About 80 people marched to the Sacramento County District Attorney's Office Thursday to deliver 100,000 signatures from an online campaign to have officers in the Stephon Clark shooting prosecuted.
The group marched from the California Attorney General's Office up I Street and down 9th Street to District Attorney Anne Marie Schubert's office. Nine people carried boxes of signatures.
Marchers chanted, "Whose streets? Our streets!" and " What do we do if we don't get what we want? Shut it down."
The signatures were gathered online by the racial justice organization Color of Change. Clarise McCants, a campaign director with the group, flew out from Washington, D.C., to deliver the petitions.
"Days after Stephon Clark was murdered, we launched a petition calling on the district attorney to indict the officers," McCants said.
Clark was shot by two officers March 18. They were responding to calls of vandalism in a South Sacramento neighborhood.
Marchers were met by a half dozen officers from the DA's office, a private security company, and the Sacramento Sheriff's Department. After some chanting at the DA's front door, the marchers put the boxes on a red hand cart which the DA's office had waiting.
"We'll read them all,” said Chief Deputy District Attorney Steve Grippi. “We hear what's being said. We're not tone deaf to it. But, ultimately, we're gonna follow the law and the facts and make sure due process is being served, for everyone."
Rashid Sidiqe is with the group Law Enforcement Accountability Directive. He said one of the foundations of protests such as this is Schubert's failure to act in the past, such as in the police shooting of Joseph Mann. Schubert declined to file criminal charges in the case.

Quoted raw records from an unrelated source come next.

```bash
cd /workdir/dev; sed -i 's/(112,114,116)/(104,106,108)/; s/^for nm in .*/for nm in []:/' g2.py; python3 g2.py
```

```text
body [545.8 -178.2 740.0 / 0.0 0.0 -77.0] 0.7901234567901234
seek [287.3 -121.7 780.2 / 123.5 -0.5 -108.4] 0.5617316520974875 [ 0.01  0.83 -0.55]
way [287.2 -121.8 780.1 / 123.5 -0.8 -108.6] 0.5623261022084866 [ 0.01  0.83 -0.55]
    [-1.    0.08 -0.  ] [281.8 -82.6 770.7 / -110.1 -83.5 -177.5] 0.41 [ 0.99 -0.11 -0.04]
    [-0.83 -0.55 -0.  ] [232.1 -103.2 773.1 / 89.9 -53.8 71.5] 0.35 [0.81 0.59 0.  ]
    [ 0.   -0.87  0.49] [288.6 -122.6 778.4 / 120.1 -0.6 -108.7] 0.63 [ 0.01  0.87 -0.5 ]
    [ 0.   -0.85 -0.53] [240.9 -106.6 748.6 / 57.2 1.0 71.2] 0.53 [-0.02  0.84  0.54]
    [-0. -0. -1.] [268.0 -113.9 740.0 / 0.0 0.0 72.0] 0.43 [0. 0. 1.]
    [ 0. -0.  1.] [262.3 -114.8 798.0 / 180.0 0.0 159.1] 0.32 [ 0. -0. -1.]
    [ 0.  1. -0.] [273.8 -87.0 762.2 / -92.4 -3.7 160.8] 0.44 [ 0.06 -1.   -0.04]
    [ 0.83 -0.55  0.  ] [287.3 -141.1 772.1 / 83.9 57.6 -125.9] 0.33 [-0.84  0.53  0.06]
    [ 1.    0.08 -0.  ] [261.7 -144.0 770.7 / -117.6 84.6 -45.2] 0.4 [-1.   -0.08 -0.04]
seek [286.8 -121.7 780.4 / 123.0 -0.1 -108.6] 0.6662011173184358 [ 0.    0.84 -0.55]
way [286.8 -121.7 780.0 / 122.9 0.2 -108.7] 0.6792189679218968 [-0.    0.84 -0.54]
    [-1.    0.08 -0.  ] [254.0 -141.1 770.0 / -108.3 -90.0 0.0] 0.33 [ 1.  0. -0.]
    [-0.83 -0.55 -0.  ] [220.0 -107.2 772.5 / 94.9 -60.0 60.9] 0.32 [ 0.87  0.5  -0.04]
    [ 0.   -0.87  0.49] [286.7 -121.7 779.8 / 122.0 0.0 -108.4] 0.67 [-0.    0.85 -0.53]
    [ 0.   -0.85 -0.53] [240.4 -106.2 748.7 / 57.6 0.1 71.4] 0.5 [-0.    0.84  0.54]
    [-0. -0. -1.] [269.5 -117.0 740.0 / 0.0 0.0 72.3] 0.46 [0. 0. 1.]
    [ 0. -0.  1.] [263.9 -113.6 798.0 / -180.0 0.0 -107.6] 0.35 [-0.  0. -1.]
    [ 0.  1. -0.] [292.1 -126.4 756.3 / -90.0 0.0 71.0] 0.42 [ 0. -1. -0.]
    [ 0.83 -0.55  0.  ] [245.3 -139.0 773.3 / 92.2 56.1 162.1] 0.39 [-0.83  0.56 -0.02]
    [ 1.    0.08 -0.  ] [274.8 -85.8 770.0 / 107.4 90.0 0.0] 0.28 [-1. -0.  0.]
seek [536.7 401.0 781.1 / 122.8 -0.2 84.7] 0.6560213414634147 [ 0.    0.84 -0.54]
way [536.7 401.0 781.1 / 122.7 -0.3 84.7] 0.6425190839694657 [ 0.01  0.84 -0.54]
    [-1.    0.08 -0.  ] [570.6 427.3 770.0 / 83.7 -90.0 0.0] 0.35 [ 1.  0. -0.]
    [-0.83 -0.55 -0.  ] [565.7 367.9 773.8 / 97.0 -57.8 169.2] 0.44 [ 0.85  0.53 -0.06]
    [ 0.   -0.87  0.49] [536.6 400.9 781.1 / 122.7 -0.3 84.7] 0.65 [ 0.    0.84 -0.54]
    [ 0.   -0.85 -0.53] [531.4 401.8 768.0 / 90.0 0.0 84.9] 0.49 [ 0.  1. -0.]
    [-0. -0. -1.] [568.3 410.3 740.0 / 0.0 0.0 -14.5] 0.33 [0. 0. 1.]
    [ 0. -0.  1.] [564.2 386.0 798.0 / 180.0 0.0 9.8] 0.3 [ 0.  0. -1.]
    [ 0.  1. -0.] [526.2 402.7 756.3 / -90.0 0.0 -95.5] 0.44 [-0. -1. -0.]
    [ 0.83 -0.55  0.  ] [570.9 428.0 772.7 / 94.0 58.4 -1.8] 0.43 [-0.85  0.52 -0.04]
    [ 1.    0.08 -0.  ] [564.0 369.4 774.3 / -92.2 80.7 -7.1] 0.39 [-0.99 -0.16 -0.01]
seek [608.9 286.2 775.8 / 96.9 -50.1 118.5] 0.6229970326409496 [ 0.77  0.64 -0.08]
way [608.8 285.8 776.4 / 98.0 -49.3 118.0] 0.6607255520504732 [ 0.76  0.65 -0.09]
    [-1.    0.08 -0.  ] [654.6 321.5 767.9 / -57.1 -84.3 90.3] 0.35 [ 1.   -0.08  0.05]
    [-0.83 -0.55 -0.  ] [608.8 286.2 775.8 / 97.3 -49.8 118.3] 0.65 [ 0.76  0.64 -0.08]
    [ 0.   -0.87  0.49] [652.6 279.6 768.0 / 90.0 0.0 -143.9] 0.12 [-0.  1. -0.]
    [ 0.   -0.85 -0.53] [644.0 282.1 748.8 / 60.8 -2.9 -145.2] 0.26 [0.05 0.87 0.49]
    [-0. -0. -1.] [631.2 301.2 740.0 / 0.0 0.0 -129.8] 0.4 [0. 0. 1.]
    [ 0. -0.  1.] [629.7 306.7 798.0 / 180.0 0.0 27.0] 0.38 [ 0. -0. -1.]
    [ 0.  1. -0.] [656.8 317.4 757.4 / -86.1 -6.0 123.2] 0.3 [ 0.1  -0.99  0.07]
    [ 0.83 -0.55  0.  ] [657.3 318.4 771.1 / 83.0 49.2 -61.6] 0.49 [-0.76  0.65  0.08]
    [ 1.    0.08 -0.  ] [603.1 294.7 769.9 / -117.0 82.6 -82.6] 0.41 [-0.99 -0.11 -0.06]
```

Tonya Faison with Sacramento Black Lives Matter says Wednesday's news conference by Schubert did nothing to help the situation.
"Not at all. There was nothing satisfying about she said yesterday. She gave us information that we already knew. So, that's an insult to the people's intelligence," Faison said.
Schubert told reporters it could be a year before her office decides whether to prosecute the officers in the Clark shooting.
After delivering the petitions, some of the marchers spoke. Keon Johnson was one of several who called on black communities to police themselves.
"By us finding ways to govern ourselves, in more ways than one, that in itself will shut down our interaction with these pigs policing our neighborhoods,” Johnson said. “That right there is gonna save more black lives than begging them to stop. Because the fact is they not gonna stop."
The marchers dispersed a little after 11 a.m. Some planned to return at 3 p.m. Thursday afternoon.